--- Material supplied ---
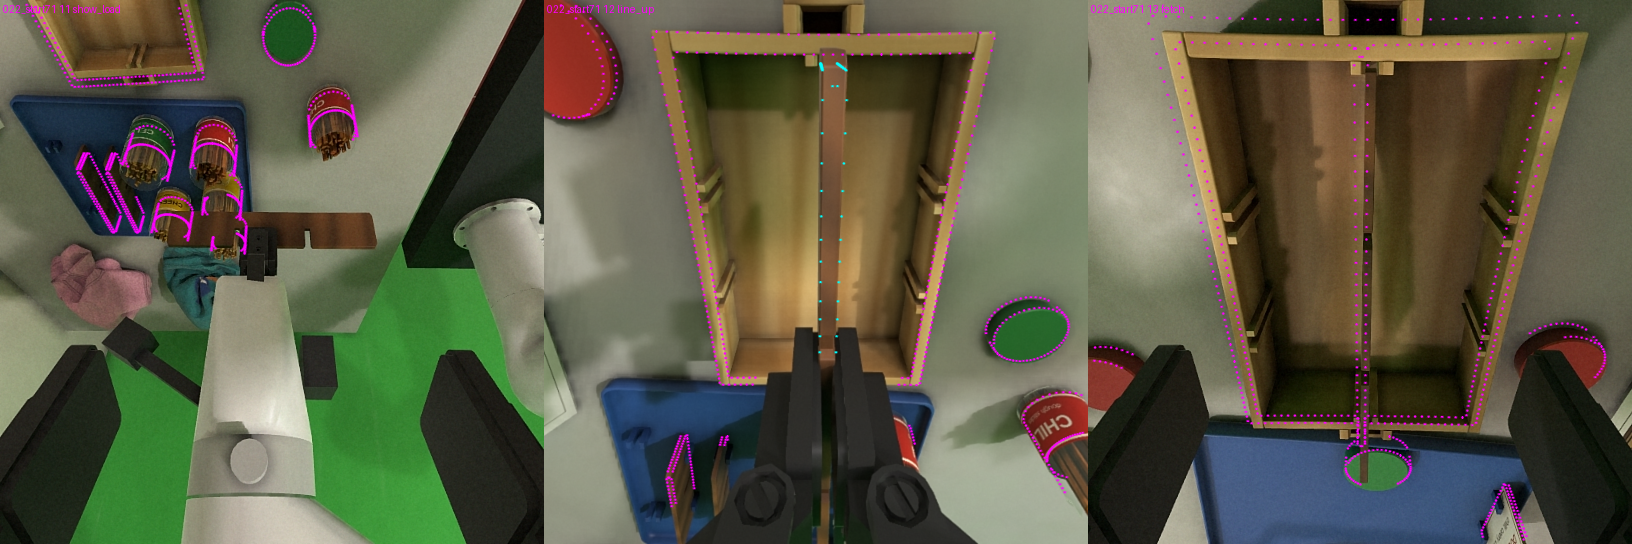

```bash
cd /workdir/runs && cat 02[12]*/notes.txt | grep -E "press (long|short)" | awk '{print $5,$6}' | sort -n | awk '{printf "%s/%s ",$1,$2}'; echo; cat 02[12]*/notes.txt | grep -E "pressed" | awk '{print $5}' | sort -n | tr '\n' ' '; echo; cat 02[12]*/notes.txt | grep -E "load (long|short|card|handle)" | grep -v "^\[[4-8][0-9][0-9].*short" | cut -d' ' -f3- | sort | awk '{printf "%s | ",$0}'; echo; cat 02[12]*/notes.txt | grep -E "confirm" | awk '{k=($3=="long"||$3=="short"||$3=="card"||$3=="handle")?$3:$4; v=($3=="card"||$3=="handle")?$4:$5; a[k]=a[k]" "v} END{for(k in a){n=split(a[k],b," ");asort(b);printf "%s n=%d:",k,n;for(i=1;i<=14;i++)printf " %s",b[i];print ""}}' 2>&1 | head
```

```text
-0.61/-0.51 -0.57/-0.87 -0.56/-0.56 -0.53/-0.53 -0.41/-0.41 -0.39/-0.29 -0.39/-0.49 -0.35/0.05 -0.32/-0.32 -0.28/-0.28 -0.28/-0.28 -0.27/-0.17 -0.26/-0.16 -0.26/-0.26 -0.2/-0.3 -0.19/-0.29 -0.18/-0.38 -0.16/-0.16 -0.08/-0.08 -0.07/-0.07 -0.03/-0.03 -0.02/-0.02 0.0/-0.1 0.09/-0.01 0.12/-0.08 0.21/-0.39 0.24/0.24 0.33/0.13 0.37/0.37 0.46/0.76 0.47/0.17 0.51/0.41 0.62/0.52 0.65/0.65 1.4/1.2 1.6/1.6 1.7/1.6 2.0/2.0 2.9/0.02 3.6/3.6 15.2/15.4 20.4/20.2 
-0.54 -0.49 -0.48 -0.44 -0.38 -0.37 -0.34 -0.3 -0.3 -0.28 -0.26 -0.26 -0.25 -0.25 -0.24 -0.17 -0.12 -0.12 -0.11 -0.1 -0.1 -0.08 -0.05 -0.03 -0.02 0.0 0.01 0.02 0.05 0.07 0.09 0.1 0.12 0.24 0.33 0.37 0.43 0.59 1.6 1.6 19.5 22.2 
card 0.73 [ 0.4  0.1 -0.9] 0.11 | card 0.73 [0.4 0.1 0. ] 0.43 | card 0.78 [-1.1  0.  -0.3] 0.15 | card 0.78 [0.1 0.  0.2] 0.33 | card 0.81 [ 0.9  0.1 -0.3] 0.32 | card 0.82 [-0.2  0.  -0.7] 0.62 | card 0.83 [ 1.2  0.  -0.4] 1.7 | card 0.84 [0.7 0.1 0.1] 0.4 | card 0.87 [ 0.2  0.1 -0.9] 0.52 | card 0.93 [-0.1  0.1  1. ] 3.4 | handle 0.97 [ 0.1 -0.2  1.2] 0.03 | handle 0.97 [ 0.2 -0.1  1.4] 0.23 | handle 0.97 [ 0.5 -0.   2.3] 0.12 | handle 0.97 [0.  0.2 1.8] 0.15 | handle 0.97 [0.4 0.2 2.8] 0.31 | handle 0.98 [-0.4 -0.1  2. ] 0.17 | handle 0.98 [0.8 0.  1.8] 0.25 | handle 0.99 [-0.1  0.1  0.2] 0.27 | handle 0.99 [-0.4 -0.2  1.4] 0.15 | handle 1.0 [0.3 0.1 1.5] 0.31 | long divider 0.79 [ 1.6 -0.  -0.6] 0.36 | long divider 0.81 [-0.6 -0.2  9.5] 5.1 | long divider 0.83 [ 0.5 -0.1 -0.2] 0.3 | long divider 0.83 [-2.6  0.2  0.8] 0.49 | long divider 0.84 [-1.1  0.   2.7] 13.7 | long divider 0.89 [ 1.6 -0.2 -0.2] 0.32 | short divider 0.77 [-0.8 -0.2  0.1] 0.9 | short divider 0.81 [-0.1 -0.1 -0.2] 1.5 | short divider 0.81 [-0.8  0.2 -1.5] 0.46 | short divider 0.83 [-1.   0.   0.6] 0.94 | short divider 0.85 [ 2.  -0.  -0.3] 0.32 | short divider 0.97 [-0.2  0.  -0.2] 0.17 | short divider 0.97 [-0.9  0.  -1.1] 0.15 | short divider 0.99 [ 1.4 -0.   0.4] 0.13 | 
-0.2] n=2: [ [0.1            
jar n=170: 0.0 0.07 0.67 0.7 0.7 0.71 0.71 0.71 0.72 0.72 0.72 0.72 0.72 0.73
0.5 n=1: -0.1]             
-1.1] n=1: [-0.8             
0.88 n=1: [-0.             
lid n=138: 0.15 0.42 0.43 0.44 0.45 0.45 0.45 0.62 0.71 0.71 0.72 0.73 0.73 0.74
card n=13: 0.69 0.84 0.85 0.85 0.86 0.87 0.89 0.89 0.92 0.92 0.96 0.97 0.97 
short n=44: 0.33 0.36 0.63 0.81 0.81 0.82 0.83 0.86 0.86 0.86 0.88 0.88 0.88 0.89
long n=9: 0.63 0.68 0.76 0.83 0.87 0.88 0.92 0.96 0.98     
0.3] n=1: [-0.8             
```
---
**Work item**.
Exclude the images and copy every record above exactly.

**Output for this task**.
```bash
cd /workdir/runs && cat 02[12]*/notes.txt | grep -E "press (long|short)" | awk '{print $5,$6}' | sort -n | awk '{printf "%s/%s ",$1,$2}'; echo; cat 02[12]*/notes.txt | grep -E "pressed" | awk '{print $5}' | sort -n | tr '\n' ' '; echo; cat 02[12]*/notes.txt | grep -E "load (long|short|card|handle)" | grep -v "^\[[4-8][0-9][0-9].*short" | cut -d' ' -f3- | sort | awk '{printf "%s | ",$0}'; echo; cat 02[12]*/notes.txt | grep -E "confirm" | awk '{k=($3=="long"||$3=="short"||$3=="card"||$3=="handle")?$3:$4; v=($3=="card"||$3=="handle")?$4:$5; a[k]=a[k]" "v} END{for(k in a){n=split(a[k],b," ");asort(b);printf "%s n=%d:",k,n;for(i=1;i<=14;i++)printf " %s",b[i];print ""}}' 2>&1 | head
```

```text
-0.61/-0.51 -0.57/-0.87 -0.56/-0.56 -0.53/-0.53 -0.41/-0.41 -0.39/-0.29 -0.39/-0.49 -0.35/0.05 -0.32/-0.32 -0.28/-0.28 -0.28/-0.28 -0.27/-0.17 -0.26/-0.16 -0.26/-0.26 -0.2/-0.3 -0.19/-0.29 -0.18/-0.38 -0.16/-0.16 -0.08/-0.08 -0.07/-0.07 -0.03/-0.03 -0.02/-0.02 0.0/-0.1 0.09/-0.01 0.12/-0.08 0.21/-0.39 0.24/0.24 0.33/0.13 0.37/0.37 0.46/0.76 0.47/0.17 0.51/0.41 0.62/0.52 0.65/0.65 1.4/1.2 1.6/1.6 1.7/1.6 2.0/2.0 2.9/0.02 3.6/3.6 15.2/15.4 20.4/20.2 
-0.54 -0.49 -0.48 -0.44 -0.38 -0.37 -0.34 -0.3 -0.3 -0.28 -0.26 -0.26 -0.25 -0.25 -0.24 -0.17 -0.12 -0.12 -0.11 -0.1 -0.1 -0.08 -0.05 -0.03 -0.02 0.0 0.01 0.02 0.05 0.07 0.09 0.1 0.12 0.24 0.33 0.37 0.43 0.59 1.6 1.6 19.5 22.2 
card 0.73 [ 0.4  0.1 -0.9] 0.11 | card 0.73 [0.4 0.1 0. ] 0.43 | card 0.78 [-1.1  0.  -0.3] 0.15 | card 0.78 [0.1 0.  0.2] 0.33 | card 0.81 [ 0.9  0.1 -0.3] 0.32 | card 0.82 [-0.2  0.  -0.7] 0.62 | card 0.83 [ 1.2  0.  -0.4] 1.7 | card 0.84 [0.7 0.1 0.1] 0.4 | card 0.87 [ 0.2  0.1 -0.9] 0.52 | card 0.93 [-0.1  0.1  1. ] 3.4 | handle 0.97 [ 0.1 -0.2  1.2] 0.03 | handle 0.97 [ 0.2 -0.1  1.4] 0.23 | handle 0.97 [ 0.5 -0.   2.3] 0.12 | handle 0.97 [0.  0.2 1.8] 0.15 | handle 0.97 [0.4 0.2 2.8] 0.31 | handle 0.98 [-0.4 -0.1  2. ] 0.17 | handle 0.98 [0.8 0.  1.8] 0.25 | handle 0.99 [-0.1  0.1  0.2] 0.27 | handle 0.99 [-0.4 -0.2  1.4] 0.15 | handle 1.0 [0.3 0.1 1.5] 0.31 | long divider 0.79 [ 1.6 -0.  -0.6] 0.36 | long divider 0.81 [-0.6 -0.2  9.5] 5.1 | long divider 0.83 [ 0.5 -0.1 -0.2] 0.3 | long divider 0.83 [-2.6  0.2  0.8] 0.49 | long divider 0.84 [-1.1  0.   2.7] 13.7 | long divider 0.89 [ 1.6 -0.2 -0.2] 0.32 | short divider 0.77 [-0.8 -0.2  0.1] 0.9 | short divider 0.81 [-0.1 -0.1 -0.2] 1.5 | short divider 0.81 [-0.8  0.2 -1.5] 0.46 | short divider 0.83 [-1.   0.   0.6] 0.94 | short divider 0.85 [ 2.  -0.  -0.3] 0.32 | short divider 0.97 [-0.2  0.  -0.2] 0.17 | short divider 0.97 [-0.9  0.  -1.1] 0.15 | short divider 0.99 [ 1.4 -0.   0.4] 0.13 | 
-0.2] n=2: [ [0.1            
jar n=170: 0.0 0.07 0.67 0.7 0.7 0.71 0.71 0.71 0.72 0.72 0.72 0.72 0.72 0.73
0.5 n=1: -0.1]             
-1.1] n=1: [-0.8             
0.88 n=1: [-0.             
lid n=138: 0.15 0.42 0.43 0.44 0.45 0.45 0.45 0.62 0.71 0.71 0.72 0.73 0.73 0.74
card n=13: 0.69 0.84 0.85 0.85 0.86 0.87 0.89 0.89 0.92 0.92 0.96 0.97 0.97 
short n=44: 0.33 0.36 0.63 0.81 0.81 0.82 0.83 0.86 0.86 0.86 0.88 0.88 0.88 0.89
long n=9: 0.63 0.68 0.76 0.83 0.87 0.88 0.92 0.96 0.98     
0.3] n=1: [-0.8             
```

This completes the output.